Pese a que uno sea un mediano lector, y pese a haber dedicado algunas horas a pensar en la lectura, debo reconocer que me sobresalto cada vez que leo las reflexiones de Joaquín Rodríguez sobre la “lectura profunda”, un tipo de lectura, la verdad, cuya naturaleza no acabo de captar, ni siquiera superficialmente. Dice nuestro autor que es “la lectura que Proust practicaba y a la que su escritura invitaba” (bella aliteración, pardiez) y que es “aquel tipo de lectura que caracteriza más apropiadamente nuestro intelecto: el razonamiento inductivo y deductivo, ciertas competencias analógicas, el análisis crítico, la reflexión, la penetración y la agudeza intelectual”. ¿A que impresiona? Yo estoy de acuerdo con que haya que caracterizar apropiadamente al intelecto, y, sin embargo, esta enumeración me deja perplejo, estupefacto. Yo creo que al propio Rodríguez tampoco acaba de convencerle un rosario tan variopinto de cualidades, porque inmediatamente aclara que “el libro, el texto encuadernado entre dos cubiertas, es un tipo de tecnología que ordena el significado linealmente confiriéndole estabilidad, un tipo de tecnología que demanda la atención y la concentración del lector en un acto de íntima entrega dedicado a descifrar las capas acumuladas de sentidos y significados”. Lo de la íntima entrega puede sonar un poco rijoso, pero hay que reconocer que es una metáfora molona.

¿Querrá esto decir que no lee el lector sino el libro? Rodríguez advierte de que con la lectura digital, “se cae en ciertas añagazas y trampas inherentes a la cultura digital: el énfasis desmedido en la inmediatez, en la sobrecarga y sobreabundancia indiscriminada de la información, en un tipo de cognición condicionada o intermediada solamente por medios digitales que implica o promueve la velocidad desalentando la reflexión y la deliberación propia de la lectura profunda”.

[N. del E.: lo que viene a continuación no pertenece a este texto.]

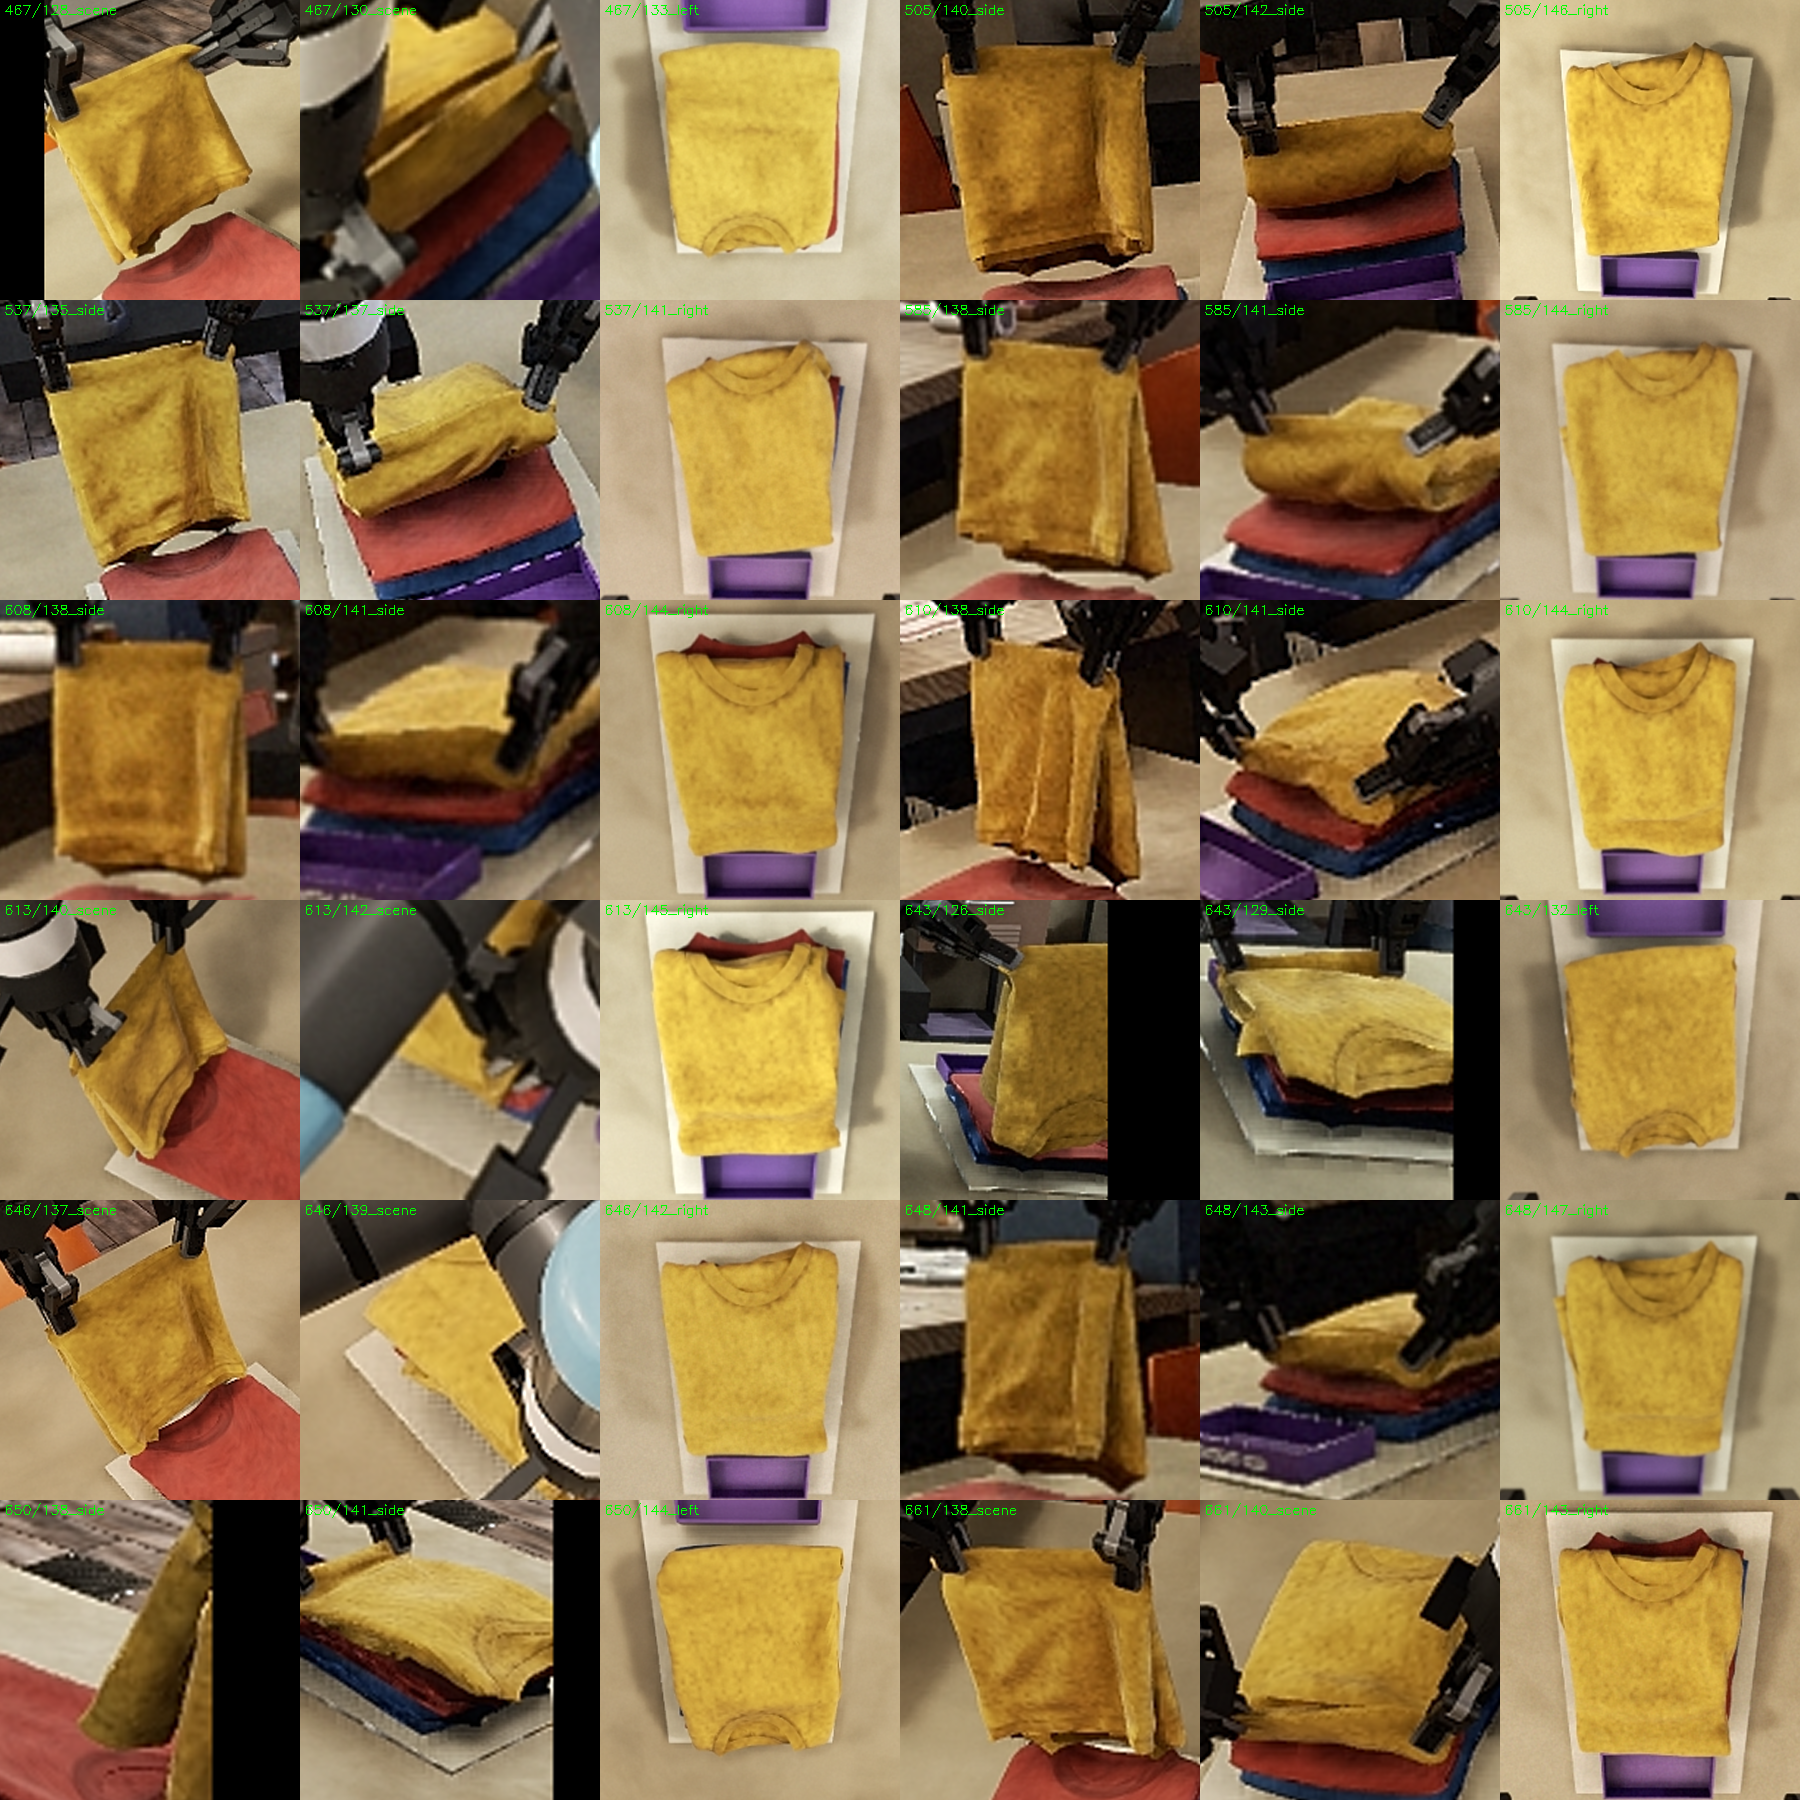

Yo mismo empiezo a tener dudas de haber entendido un texto de Thomas Nagel que acabo de leer en un formato digital, aunque, a decir verdad, creía que sí, pero ahora ya no estoy cierto. ¿Tendré que comprar la tecnología de papel correspondiente para entender las sutilezas del filósofo norteamericano? ¿Habré entendido con la debida profundidad las ideas de Rodríguez, puesto que no he tenido la preocupación de encuadernarlas? No se crean que Rodríguez habla de memoria de estas cosas, porque siempre procura estar al día, y no hay cosa que se le escape, aunque temo que eso le distraiga de su degustación celulósica de Proust. Ahora aduce un texto de Maryanne Wolf, en “The importance of deep reading“, que, al parecer, está muy en su línea, una ensalada entre Proust y la configuración, por supuesto que también profunda, de nuestras redes neurales; ya se ve que no estamos ante prejuicios sino ante puritita ciencia. Lo dicho, no se les ocurra leer un e book y, mucho menos, que caiga en manos de sus niños. Como remacha Rodríguez no se trata “de un cambio de formatos o de soportes, sino de una transformación cognitiva de primer orden”.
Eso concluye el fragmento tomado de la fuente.